Puxei o rosto dele para um beijo, mas de repente, ele começou a acelerar a penetração, deixando ainda mais prazeroso, e começamos a gemer entre o beijo, o suor começou a se formar na testa dele e senti se formar no meu pescoço. Continuei com os braços envolvidos no pescoço dele e ele encostou a testa na minha, enquanto geme e sinto o calor da voz dele no meu rosto, começamos a gemer mais intensamente conforme o ápice de nós dois vem chegando.

L: - S-S/n... - Ele me chamou enquanto geme e soltou um arfar. - E-Eu...

- T-Tudo bem... - Falei com dificuldades por conta dos gemidos. - E-Eu tomo um remédio... - Falei enquanto ainda estamos com as testas coladas uma na outra e arfamos sem parar.

Depois de mais alguns segundos, ele gozou dentro de mim e parou de penetrar, ofegante e com o rosto ainda próximo do meu.

- C-Como se sente? - Perguntei ofegante enquanto ele ainda está com os braços apoiados no colchão entre cada lado da minha cabeça. 

L: - I-Isso é muito bom... - Ele disse ofegantemente. - Devíamos fazer mais vezes... Mas cansa bastante.

- Você quer fazer isso mais vezes? - Eu ri do que ele falou, embora se relacionar seja uma coisa que todo mundo que já fez gostou.

L: - Sim, mas eu preciso repor minhas energias... - Ele falou exausto e caiu do meu lado deitado. - Obrigado S/n.

- Eu que agradeço. - Falei e dei um sorriso para ele.

Ficamos deitados por um tempo para conseguir repor um pouco das energias e fomos tomar banho.

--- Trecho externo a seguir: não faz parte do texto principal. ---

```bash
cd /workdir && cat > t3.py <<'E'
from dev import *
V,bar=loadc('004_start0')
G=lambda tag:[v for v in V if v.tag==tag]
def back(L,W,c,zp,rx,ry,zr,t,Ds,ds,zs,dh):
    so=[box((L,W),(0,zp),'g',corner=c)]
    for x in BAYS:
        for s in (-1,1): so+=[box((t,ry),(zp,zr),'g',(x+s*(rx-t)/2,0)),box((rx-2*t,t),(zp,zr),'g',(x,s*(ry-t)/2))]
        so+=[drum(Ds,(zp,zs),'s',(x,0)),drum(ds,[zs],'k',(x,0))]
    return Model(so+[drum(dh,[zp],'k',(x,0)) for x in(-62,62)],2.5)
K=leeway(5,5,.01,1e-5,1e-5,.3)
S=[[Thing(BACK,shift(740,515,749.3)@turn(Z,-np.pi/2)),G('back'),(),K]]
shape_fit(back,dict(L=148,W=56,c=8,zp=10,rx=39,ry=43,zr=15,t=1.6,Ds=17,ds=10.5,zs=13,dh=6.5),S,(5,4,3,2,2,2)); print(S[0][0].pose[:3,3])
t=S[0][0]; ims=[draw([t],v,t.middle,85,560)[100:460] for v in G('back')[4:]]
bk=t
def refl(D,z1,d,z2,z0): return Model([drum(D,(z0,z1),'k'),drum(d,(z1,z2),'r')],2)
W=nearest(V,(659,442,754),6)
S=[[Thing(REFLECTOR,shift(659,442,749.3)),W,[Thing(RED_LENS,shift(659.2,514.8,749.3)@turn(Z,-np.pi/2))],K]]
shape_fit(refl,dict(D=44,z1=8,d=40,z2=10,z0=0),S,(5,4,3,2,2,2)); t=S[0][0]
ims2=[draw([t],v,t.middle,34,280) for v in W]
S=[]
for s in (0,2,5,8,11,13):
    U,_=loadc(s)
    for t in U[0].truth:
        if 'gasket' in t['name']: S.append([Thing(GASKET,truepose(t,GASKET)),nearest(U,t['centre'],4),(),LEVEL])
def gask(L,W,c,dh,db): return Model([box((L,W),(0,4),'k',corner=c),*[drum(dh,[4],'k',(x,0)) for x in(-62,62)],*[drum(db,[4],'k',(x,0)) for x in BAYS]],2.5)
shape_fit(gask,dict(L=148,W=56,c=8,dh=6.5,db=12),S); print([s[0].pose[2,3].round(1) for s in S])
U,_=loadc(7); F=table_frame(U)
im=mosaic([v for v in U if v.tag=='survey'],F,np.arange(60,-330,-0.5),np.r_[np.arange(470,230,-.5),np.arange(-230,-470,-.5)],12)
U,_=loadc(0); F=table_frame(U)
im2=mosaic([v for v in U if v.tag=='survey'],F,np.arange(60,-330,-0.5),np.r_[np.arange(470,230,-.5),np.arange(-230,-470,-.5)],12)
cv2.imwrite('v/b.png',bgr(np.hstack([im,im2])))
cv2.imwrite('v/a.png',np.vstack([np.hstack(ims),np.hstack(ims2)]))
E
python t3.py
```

Chegou a noite e eu e ele resolvemos ver um filme, e o L quis um filme de investigação, mas não dá certo porque ele sempre resolve o mistério antes do filme revelar.

L: - Esse foi muito simples... - Ele disse sentado enquanto está com uma lata de sorvete nas mãos.

- L não tem graça se você falar o que vai acontecer. - Falei rindo da concentração dele.

L: - É inevitável eu não posso controlar isso.

Fomos ver Scooby Doo, e a concentração do L na tela é impressionante, chega até ser fofo e engraçado.

L: - Aquela loira é a culpada pelos ataques. - Ele disse apontando para ela com o dedo enquanto a outra mão está segurando a lata de sorvete.

- L!

L: - Desculpa! É incontrolável. - Ele disse com os olhos arregalados.

- Não dá pra ver filmes de investigação com você... - Segurei o travesseiro e ri dele.

L: - O que foi? 

- Você é muito chato para ver filmes de mistério. - Falei abraçando a almofada, mas rindo internamente.

L: - Eu não sou chato. - Ele olhou para mim. - Apenas resolvo antes deles.

- Não vou mais assistir com você. - Falei propositalmente, segurando o riso. - Me deixa com a minha almofada, ela não resolve os mistérios

L: - Solta a almofada. - Ele ficou sério.

- Não. - Prendo o riso no fundo da garganta. - Eu amo a almofada.

L: - Solta ela. - Ele mandou sério.

Ele tá com raiva da almofada... que fofo. - Prendi o riso.

- Porque?

L: - Eu quero a sua atenção e a almofada está atrapalhando. - Ele disse ainda no mesmo tom. - Solte-a.

- Não vou. - Prendi ainda mais o riso e peguei meu celular e comecei a filmar. - Porque você quer que eu largue a minha almofada.

L: - Porque ela está tomando o meu lugar neste exato momento.

- Mas a almofada nem é um ser vivo L. - Falei ainda filmando ele e sorrindo.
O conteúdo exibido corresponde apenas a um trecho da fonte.